Nuvia co-founders John Bruno, Gerard Williams and Manu Gulati. Photo: Nuvia
Nuvia, a server chip start-up founded by three former Apple employees, is announcing today it has raised $240 million in fresh funding.
The big picture: The move comes amid increased interest in server chips that, like Nuvia's are Arm-based. It's also happening as Arm is being sold to Nvidia and Nuvia itself is being sued by Apple.
Details: The Series B round, led by Mithril Capital, follows $53 million raised in a November round. Other investors in the latest round include Atlantic Bridge, Redline Capital, Capricorn Investment Group, Dell Technologies Capital, Mayfield, Nepenthe LLC and WRVI Capital.
The big picture: Nuvia is targeting all the major server categories: Devices sold commercially by companies like Dell, companies like Google and Facebook that build custom servers for their data centers, and high-performance computing (the kinds of one-off supercomputers that are built for governments, universities and research institutions).
Nuvia co-founder and engineering head Manu Gulati told Axios that the big web service providers could be the easiest market for Nuvia to gain traction in since they design their own custom servers.
Between the lines: While the Apple lawsuit was a distraction initially, Gulati said it has also helped the company gain notice.

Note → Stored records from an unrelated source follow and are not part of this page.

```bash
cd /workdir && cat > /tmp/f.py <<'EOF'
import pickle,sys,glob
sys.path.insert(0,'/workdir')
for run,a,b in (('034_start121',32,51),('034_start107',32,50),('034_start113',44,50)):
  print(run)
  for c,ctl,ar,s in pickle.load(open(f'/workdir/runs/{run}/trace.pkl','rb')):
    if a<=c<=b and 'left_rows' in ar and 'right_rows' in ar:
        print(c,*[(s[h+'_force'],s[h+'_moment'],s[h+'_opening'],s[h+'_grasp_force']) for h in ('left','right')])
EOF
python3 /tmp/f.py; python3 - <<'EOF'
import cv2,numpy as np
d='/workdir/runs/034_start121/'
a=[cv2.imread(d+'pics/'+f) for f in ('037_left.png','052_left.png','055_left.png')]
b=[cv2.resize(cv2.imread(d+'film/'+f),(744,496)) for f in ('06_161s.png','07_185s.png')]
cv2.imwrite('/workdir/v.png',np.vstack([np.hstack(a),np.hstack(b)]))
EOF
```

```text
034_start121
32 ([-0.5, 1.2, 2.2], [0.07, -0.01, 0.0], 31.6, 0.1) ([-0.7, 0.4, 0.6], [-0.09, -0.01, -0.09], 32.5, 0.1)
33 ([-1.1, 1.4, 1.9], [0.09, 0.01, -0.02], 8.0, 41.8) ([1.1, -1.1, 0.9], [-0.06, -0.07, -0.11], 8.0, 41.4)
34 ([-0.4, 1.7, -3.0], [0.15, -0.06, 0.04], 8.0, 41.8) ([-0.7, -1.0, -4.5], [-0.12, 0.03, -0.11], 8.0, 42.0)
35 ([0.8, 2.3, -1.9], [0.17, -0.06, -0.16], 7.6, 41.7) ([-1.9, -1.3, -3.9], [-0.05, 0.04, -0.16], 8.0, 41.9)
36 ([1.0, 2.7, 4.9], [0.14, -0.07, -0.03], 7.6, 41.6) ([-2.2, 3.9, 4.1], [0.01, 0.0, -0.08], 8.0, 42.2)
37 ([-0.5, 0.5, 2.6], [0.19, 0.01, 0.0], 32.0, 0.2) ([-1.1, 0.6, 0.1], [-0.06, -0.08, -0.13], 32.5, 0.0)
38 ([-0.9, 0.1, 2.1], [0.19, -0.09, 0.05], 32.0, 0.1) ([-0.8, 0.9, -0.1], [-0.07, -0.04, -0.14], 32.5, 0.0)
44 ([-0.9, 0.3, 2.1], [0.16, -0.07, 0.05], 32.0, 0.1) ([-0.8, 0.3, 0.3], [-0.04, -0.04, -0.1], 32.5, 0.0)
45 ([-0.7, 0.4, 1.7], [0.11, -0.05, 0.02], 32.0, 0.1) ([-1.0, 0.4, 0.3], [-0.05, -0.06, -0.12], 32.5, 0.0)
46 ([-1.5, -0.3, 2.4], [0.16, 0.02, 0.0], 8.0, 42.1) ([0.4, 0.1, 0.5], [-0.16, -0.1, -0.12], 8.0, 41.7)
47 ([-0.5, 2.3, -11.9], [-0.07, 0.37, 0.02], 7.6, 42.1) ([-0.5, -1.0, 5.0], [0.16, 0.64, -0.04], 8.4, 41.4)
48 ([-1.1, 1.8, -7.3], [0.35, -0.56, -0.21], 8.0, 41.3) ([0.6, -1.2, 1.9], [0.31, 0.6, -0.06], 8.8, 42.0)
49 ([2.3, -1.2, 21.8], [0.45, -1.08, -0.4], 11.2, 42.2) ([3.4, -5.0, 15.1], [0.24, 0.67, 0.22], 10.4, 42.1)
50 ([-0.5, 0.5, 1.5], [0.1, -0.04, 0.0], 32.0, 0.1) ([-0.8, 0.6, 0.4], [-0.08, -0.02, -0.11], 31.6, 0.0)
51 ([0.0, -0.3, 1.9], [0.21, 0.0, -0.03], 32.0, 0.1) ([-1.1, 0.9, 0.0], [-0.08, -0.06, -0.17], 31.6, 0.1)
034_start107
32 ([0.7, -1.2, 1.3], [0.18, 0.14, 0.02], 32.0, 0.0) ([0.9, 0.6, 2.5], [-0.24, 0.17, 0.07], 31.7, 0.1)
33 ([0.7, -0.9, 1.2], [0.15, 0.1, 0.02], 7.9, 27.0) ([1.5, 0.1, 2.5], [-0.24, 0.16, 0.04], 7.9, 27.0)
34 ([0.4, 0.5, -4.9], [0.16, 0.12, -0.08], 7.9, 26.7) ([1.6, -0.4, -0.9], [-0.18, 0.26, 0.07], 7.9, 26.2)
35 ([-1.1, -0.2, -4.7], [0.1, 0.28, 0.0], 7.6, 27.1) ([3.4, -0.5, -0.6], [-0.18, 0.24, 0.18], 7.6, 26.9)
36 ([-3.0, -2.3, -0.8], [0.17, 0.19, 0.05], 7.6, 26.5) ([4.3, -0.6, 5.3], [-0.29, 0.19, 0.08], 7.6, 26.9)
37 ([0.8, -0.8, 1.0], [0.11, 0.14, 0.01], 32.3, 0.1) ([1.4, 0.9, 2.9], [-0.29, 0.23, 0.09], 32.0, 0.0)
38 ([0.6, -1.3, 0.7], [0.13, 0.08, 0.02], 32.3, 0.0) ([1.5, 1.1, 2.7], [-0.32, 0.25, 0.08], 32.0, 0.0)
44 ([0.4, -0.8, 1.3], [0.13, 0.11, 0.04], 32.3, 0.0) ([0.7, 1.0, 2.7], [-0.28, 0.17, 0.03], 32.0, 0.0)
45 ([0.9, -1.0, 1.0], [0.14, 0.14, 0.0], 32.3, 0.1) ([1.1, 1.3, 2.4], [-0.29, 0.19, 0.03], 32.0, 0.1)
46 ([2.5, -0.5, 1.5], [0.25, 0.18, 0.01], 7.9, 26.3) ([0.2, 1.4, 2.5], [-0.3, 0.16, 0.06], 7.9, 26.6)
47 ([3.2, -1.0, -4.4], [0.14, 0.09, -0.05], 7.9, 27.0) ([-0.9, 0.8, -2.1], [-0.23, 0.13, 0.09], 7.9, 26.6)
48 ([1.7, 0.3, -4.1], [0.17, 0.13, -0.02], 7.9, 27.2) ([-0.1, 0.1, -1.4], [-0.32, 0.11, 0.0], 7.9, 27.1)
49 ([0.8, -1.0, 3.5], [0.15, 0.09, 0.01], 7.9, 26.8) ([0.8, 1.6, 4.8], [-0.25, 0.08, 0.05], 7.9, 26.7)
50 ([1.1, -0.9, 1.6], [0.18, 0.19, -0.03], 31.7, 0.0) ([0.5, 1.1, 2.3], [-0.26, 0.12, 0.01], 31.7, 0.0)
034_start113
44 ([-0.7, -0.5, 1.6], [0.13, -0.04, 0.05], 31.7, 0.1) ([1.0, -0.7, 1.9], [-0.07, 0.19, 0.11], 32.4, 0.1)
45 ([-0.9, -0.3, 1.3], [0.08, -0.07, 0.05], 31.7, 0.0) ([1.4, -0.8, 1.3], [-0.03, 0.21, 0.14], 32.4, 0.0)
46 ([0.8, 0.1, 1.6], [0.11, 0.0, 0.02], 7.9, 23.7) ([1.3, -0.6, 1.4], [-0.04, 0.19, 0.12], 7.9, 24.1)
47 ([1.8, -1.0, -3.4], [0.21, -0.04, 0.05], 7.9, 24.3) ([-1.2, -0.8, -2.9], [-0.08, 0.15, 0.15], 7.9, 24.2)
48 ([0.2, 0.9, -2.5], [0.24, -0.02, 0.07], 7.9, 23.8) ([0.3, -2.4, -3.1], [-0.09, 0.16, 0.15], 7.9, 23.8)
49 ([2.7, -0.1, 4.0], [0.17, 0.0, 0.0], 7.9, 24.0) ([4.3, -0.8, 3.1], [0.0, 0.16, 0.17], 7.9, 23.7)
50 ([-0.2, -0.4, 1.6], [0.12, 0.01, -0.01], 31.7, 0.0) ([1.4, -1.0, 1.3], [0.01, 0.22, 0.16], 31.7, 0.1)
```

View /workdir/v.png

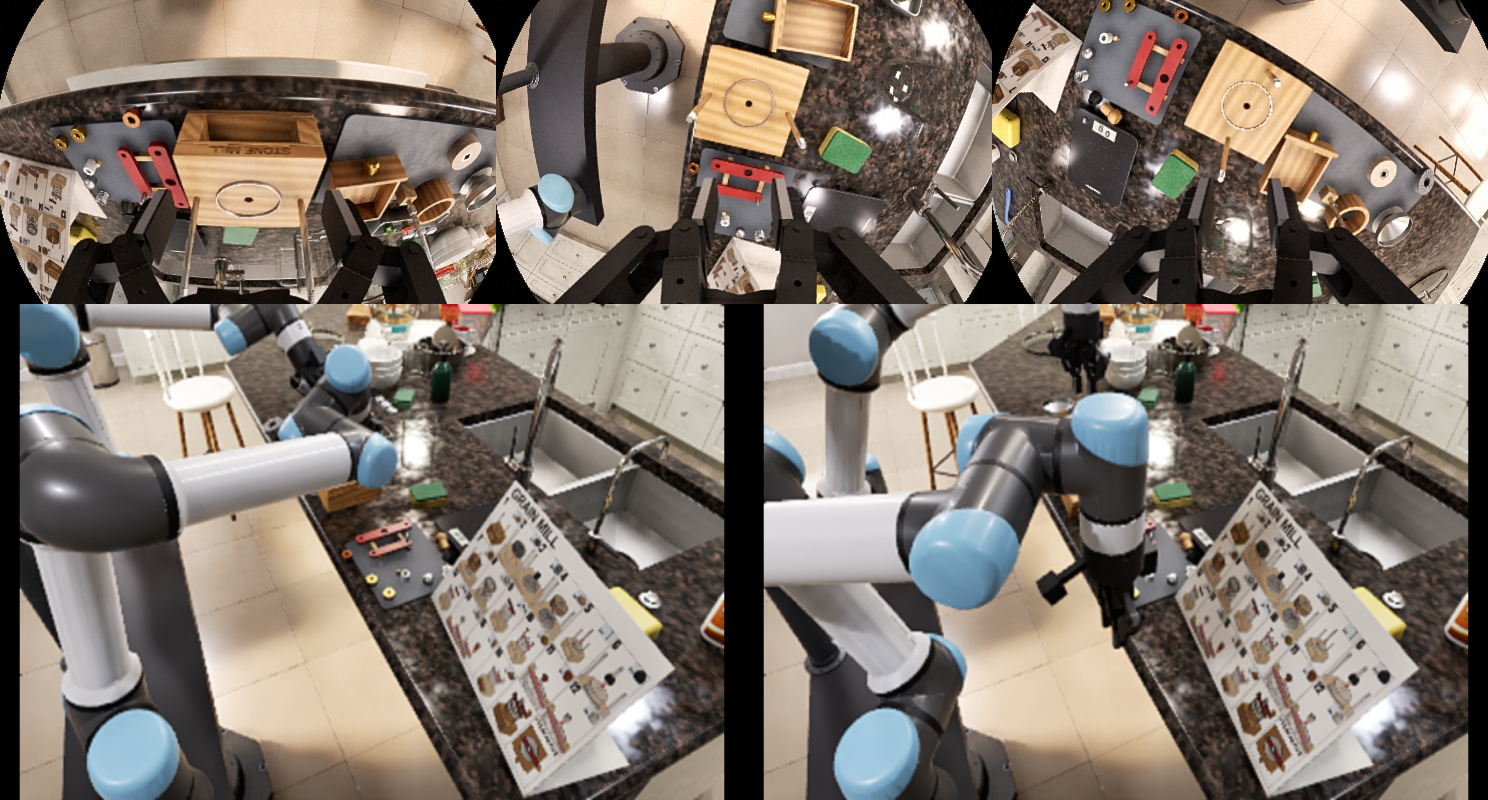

"There were two parties who told us point blank they were talking to us because of the lawsuit," he said.
Meanwhile: Gulati said Intel's well-publicized manufacturing challenges have boosted Nuvia's fundraising efforts.
"The fact Intel is struggling so much it makes it easier for everybody else who is investing to understand this is something worth taking on," he said.
What's next: The company hopes to finalize its first chip design some time next year, with the goal of getting the first samples in customer hands the following year.